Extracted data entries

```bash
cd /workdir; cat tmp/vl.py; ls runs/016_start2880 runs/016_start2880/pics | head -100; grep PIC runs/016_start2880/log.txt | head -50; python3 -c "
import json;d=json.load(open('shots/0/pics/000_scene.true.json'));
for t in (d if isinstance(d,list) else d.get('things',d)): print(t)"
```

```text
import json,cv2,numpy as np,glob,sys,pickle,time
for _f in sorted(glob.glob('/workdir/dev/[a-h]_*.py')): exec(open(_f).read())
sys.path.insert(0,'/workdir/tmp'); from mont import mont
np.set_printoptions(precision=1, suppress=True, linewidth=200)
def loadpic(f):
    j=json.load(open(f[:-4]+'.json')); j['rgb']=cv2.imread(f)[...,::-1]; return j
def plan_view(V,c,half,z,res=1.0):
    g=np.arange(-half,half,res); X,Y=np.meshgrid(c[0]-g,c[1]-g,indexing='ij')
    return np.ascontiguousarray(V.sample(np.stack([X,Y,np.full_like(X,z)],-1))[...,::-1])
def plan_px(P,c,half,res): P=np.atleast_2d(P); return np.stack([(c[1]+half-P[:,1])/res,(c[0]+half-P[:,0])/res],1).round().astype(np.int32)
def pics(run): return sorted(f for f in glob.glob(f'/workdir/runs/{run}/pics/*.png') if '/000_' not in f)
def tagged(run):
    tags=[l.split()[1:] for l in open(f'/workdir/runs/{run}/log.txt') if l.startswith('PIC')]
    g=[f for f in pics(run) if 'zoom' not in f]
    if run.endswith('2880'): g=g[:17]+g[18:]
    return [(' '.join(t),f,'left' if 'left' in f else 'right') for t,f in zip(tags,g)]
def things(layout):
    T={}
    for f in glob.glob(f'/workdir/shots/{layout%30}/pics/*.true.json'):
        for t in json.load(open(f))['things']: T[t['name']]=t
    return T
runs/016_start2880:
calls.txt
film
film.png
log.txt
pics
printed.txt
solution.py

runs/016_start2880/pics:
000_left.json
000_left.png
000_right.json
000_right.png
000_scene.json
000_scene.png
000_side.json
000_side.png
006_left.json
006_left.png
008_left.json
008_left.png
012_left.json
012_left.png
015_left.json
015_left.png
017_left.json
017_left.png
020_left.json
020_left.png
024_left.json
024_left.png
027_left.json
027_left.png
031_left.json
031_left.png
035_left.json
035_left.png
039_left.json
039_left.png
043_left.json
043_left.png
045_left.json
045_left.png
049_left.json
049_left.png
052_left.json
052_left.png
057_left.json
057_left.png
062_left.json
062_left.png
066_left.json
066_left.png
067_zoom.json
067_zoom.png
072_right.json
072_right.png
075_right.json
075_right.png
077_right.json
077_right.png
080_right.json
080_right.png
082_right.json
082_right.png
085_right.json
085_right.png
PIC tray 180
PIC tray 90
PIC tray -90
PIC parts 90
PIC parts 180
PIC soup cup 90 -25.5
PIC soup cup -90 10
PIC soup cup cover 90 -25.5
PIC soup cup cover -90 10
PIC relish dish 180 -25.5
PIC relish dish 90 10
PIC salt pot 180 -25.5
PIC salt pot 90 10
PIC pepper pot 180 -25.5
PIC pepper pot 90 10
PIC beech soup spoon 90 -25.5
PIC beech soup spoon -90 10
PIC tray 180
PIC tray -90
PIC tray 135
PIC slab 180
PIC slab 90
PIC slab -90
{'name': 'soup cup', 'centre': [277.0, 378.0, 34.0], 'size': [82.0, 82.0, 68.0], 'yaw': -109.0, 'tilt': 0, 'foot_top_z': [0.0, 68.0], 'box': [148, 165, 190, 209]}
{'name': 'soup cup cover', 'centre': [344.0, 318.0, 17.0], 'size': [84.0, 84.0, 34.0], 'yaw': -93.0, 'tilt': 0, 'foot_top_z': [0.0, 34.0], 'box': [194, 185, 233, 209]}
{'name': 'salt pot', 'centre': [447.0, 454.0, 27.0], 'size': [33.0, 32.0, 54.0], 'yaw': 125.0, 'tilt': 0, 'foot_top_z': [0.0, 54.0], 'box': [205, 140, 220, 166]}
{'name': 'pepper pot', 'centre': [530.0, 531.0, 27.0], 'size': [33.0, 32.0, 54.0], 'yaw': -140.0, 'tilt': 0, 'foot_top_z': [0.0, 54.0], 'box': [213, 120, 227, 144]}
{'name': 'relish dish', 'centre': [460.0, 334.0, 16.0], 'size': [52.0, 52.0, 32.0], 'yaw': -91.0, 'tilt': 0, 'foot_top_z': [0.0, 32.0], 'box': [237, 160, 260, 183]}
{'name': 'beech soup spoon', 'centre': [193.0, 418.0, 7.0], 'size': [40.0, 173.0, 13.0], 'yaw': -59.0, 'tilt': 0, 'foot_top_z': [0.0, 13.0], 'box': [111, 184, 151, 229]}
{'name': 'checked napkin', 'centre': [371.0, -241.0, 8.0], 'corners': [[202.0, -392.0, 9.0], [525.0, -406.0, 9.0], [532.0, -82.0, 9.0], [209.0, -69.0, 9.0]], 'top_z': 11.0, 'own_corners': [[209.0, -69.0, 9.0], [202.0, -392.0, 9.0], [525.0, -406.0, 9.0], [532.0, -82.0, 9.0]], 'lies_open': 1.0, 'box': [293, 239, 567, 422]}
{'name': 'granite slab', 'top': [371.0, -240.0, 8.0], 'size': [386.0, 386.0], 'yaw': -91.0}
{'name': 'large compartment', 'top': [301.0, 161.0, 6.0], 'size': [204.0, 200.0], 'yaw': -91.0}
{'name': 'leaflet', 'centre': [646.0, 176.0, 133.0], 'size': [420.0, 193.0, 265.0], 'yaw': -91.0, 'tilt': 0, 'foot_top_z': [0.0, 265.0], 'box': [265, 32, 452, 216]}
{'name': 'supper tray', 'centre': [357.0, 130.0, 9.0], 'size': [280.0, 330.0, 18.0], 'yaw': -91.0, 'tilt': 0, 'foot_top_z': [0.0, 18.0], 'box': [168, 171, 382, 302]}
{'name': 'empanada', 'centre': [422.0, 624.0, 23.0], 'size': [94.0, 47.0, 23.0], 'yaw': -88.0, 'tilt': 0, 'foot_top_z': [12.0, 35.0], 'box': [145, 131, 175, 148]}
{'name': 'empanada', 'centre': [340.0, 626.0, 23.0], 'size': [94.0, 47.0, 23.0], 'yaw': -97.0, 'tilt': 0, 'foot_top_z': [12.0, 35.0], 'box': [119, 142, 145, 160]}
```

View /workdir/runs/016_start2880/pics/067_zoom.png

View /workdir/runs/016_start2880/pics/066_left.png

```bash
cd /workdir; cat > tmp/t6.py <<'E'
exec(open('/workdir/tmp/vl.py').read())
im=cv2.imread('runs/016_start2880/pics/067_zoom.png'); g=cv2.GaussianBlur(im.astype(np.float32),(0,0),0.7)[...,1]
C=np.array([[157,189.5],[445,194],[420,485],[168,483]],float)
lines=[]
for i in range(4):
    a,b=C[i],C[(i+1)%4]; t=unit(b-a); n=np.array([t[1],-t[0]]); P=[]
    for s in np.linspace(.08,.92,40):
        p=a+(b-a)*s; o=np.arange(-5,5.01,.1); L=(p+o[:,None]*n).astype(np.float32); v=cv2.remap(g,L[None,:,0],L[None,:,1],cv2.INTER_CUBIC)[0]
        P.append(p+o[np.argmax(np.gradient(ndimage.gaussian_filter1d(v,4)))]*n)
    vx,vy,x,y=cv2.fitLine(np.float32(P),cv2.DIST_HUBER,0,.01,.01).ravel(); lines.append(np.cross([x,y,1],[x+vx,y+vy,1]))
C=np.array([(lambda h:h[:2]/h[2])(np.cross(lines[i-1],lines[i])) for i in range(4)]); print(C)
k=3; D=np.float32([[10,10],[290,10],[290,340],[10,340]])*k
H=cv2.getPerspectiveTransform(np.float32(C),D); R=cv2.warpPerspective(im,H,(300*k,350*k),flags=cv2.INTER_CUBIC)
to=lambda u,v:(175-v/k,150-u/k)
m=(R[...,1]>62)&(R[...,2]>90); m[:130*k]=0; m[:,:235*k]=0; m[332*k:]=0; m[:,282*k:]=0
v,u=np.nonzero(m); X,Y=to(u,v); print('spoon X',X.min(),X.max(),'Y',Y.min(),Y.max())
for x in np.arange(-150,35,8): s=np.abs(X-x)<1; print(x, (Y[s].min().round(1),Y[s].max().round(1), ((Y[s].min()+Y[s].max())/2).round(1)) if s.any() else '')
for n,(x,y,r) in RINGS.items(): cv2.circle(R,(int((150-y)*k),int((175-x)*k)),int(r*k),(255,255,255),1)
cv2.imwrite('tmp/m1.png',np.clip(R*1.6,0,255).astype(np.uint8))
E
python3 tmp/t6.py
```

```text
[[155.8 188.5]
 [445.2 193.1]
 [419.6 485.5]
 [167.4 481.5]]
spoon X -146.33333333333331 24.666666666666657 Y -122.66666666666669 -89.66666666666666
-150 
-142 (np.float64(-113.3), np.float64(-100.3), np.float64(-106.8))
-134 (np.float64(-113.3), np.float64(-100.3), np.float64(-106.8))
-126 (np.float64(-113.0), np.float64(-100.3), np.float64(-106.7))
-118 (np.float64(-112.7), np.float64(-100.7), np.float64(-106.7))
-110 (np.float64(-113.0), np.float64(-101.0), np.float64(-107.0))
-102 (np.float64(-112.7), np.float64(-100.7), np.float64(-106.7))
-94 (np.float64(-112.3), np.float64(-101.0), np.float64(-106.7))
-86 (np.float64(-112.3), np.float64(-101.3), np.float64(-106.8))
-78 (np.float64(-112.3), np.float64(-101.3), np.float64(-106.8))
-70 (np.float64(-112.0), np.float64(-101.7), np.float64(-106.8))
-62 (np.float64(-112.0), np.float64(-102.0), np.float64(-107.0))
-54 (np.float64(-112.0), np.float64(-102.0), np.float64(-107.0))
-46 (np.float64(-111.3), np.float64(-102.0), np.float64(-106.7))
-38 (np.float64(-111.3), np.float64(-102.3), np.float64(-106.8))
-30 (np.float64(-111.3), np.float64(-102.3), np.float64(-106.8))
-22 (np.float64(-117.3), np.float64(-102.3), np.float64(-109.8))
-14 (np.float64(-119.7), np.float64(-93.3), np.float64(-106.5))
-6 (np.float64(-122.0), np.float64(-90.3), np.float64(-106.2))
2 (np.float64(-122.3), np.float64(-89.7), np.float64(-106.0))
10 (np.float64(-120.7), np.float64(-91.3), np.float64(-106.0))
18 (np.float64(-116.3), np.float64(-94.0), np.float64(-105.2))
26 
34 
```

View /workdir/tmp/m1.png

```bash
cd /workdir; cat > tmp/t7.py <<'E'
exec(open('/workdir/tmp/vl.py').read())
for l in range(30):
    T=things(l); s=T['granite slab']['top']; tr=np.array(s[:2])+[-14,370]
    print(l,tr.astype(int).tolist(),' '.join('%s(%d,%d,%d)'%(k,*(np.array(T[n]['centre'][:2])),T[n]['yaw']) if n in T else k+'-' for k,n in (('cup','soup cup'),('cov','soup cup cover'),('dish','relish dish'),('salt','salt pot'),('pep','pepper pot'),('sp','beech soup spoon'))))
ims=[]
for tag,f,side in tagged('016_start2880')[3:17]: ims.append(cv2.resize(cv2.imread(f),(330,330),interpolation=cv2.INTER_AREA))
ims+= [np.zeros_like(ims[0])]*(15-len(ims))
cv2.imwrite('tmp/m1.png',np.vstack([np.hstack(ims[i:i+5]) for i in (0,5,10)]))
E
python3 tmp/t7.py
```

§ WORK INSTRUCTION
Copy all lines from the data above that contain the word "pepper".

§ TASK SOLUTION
PIC pepper pot 180 -25.5
PIC pepper pot 90 10
{'name': 'pepper pot', 'centre': [530.0, 531.0, 27.0], 'size': [33.0, 32.0, 54.0], 'yaw': -140.0, 'tilt': 0, 'foot_top_z': [0.0, 54.0], 'box': [213, 120, 227, 144]}
    print(l,tr.astype(int).tolist(),' '.join('%s(%d,%d,%d)'%(k,*(np.array(T[n]['centre'][:2])),T[n]['yaw']) if n in T else k+'-' for k,n in (('cup','soup cup'),('cov','soup cup cover'),('dish','relish dish'),('salt','salt pot'),('pep','pepper pot'),('sp','beech soup spoon'))))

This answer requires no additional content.